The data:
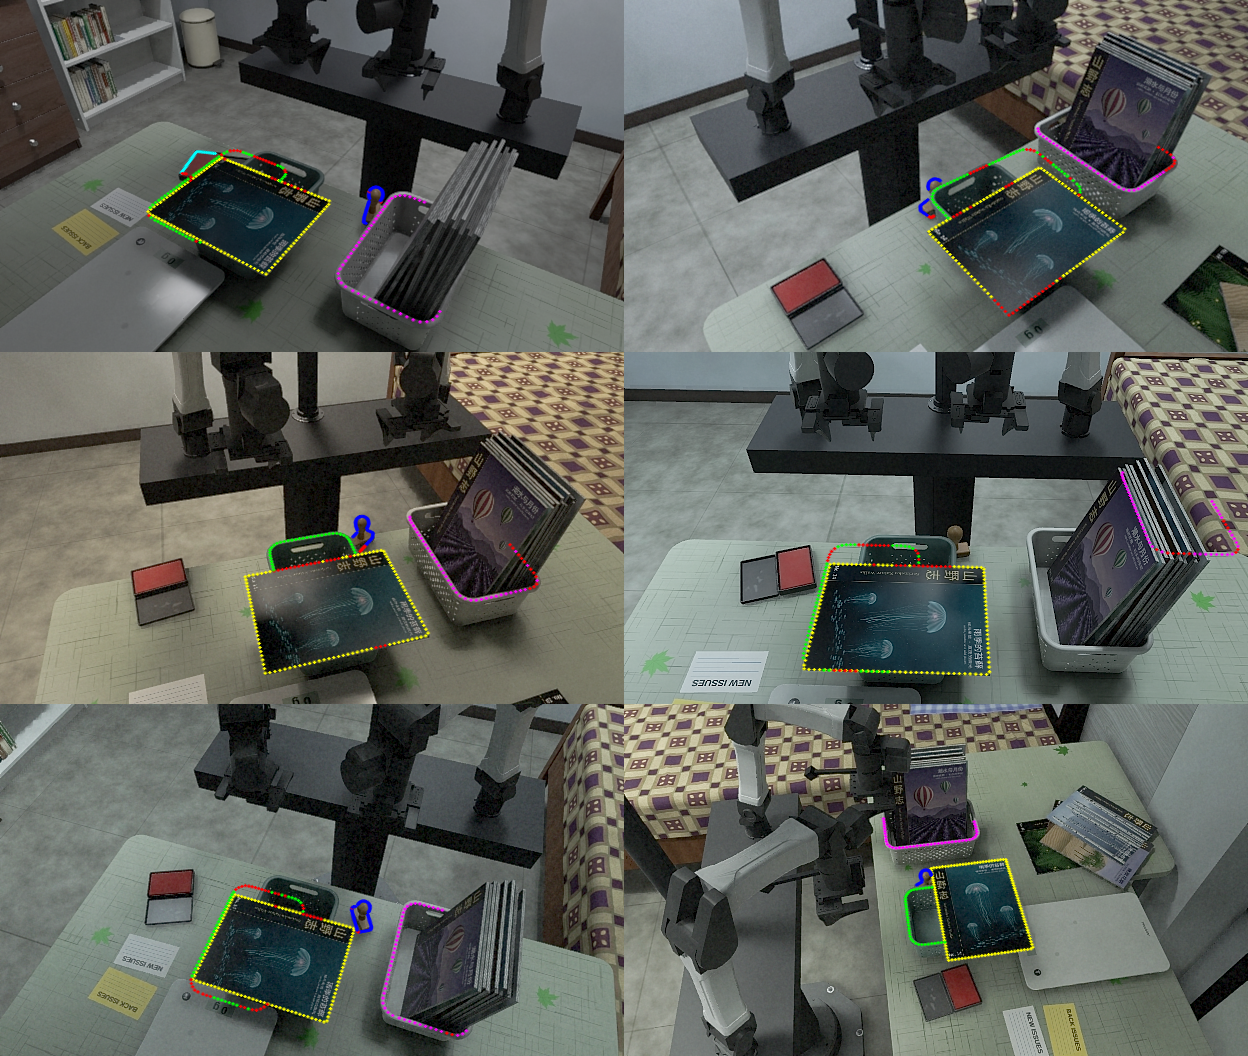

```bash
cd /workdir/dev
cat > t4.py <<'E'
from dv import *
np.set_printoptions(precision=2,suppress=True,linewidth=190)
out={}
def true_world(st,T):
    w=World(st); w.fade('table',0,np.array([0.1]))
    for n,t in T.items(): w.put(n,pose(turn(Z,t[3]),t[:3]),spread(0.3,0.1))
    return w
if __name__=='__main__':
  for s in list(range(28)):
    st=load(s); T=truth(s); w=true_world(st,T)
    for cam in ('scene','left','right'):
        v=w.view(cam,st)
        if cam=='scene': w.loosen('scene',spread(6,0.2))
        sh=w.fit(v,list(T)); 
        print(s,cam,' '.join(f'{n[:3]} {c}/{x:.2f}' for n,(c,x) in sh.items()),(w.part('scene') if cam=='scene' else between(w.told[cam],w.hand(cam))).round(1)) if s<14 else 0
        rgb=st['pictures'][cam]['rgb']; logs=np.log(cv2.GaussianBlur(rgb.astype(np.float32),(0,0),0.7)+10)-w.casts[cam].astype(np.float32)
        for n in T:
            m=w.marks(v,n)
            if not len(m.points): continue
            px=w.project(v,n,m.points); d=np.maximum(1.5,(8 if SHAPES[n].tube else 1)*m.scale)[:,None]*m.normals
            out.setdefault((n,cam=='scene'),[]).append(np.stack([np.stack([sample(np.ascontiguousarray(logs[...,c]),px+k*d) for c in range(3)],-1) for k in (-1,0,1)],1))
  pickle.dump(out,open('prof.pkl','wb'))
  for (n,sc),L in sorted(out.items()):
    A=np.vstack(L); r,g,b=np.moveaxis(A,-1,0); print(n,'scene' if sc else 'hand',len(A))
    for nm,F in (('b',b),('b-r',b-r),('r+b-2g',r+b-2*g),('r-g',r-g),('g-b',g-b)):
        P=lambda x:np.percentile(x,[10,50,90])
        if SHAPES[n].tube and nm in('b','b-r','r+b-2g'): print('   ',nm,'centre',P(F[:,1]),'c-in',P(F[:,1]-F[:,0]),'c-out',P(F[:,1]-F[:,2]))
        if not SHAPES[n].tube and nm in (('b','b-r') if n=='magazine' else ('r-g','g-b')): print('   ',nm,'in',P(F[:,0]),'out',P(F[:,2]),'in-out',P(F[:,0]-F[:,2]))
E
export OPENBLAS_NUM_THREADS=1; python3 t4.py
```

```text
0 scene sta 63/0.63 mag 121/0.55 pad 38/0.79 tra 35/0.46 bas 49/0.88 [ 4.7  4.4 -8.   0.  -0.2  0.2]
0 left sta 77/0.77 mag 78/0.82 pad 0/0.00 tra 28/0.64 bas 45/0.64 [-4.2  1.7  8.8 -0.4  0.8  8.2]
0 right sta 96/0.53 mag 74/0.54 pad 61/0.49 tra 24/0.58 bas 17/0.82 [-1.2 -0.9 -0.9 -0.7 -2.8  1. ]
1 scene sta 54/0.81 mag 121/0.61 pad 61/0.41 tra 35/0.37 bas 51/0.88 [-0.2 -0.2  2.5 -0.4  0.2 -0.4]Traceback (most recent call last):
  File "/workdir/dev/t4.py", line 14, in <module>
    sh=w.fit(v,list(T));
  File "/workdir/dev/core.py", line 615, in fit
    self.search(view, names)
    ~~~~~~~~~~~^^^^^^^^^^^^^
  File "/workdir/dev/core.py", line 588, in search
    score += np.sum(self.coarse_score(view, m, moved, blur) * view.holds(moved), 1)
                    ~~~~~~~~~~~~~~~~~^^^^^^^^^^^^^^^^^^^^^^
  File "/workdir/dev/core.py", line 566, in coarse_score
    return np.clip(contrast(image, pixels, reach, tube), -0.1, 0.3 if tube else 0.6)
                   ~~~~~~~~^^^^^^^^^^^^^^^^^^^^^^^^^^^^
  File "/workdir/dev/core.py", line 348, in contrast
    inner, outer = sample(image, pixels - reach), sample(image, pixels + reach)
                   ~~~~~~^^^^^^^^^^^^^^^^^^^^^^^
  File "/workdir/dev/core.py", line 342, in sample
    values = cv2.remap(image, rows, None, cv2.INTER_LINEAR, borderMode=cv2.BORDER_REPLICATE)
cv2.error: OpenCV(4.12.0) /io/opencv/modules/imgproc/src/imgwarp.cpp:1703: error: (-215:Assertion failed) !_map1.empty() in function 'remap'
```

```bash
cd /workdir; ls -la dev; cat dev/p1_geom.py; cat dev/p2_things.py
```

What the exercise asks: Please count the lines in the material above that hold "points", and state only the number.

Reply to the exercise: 2